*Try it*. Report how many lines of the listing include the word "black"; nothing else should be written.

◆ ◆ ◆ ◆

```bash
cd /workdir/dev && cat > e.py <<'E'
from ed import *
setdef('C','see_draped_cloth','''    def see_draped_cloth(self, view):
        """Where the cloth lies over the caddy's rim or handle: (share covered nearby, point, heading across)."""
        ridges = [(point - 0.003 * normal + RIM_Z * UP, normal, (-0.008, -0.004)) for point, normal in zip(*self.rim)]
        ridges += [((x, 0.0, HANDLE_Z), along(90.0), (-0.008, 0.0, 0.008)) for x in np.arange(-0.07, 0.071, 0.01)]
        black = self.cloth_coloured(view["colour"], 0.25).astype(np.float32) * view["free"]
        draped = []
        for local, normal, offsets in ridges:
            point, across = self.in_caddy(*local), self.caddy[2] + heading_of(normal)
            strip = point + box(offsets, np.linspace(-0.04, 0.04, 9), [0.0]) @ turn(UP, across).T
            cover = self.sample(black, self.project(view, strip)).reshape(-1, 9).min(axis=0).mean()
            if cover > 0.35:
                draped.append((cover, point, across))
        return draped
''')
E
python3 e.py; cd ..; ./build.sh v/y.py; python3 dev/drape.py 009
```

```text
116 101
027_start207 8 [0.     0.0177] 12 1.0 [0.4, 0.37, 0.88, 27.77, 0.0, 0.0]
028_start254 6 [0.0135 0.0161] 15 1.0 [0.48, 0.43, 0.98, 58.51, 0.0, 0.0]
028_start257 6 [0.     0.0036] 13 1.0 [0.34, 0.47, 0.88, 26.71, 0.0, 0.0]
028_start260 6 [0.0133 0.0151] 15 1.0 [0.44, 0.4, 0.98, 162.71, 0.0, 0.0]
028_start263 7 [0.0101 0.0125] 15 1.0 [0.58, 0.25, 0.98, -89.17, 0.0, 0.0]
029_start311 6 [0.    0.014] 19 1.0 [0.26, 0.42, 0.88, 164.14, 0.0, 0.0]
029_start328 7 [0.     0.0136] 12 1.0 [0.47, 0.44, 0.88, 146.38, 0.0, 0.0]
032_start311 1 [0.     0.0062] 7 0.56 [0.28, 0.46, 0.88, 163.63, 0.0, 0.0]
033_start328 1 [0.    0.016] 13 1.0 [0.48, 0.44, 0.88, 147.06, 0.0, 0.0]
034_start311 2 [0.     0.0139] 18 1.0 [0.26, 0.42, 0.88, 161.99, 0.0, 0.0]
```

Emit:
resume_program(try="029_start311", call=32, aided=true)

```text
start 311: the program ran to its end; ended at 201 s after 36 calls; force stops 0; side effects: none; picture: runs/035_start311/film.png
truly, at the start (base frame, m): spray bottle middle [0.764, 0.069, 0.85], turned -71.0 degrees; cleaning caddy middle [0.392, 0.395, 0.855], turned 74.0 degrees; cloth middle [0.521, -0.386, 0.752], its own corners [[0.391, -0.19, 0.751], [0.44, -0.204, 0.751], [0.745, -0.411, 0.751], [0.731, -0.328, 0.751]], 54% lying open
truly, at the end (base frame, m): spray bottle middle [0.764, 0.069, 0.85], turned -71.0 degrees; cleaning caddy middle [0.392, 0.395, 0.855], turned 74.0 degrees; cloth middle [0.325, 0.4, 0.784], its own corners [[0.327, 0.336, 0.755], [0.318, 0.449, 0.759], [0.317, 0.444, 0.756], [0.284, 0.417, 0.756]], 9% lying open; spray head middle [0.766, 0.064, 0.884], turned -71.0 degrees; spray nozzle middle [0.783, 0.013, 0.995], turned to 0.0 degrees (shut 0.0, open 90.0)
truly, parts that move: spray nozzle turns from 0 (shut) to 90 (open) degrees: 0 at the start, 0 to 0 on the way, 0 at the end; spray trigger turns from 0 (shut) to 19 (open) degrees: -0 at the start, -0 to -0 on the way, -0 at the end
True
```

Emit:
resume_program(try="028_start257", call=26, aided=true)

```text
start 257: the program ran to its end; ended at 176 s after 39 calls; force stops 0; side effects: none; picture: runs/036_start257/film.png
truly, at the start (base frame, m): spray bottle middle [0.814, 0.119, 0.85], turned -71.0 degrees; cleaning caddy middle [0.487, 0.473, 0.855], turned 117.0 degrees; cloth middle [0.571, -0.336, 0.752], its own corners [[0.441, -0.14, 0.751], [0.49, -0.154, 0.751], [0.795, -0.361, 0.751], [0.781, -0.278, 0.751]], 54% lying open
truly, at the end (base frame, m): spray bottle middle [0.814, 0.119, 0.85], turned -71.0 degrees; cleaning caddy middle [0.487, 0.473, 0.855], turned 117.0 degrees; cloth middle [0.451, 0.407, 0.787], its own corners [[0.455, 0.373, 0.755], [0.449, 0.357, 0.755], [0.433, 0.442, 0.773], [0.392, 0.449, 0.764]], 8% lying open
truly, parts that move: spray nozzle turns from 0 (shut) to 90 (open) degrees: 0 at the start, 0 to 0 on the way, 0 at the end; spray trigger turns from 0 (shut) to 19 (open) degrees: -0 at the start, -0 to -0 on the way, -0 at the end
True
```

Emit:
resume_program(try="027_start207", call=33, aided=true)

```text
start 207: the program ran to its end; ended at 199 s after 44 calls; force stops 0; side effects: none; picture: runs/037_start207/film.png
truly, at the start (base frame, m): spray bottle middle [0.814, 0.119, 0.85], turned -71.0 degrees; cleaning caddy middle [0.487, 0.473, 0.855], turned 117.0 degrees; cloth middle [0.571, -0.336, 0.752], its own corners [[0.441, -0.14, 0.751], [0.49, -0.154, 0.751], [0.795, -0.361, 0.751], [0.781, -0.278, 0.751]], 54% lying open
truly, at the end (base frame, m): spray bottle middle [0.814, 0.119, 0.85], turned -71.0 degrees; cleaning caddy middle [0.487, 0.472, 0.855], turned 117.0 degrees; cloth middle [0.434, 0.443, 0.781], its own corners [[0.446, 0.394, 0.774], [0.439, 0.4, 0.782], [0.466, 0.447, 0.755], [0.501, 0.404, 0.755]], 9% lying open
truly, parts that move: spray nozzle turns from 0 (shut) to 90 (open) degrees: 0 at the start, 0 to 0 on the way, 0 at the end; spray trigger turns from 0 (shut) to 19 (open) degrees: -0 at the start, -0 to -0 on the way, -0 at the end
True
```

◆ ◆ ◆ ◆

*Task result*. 2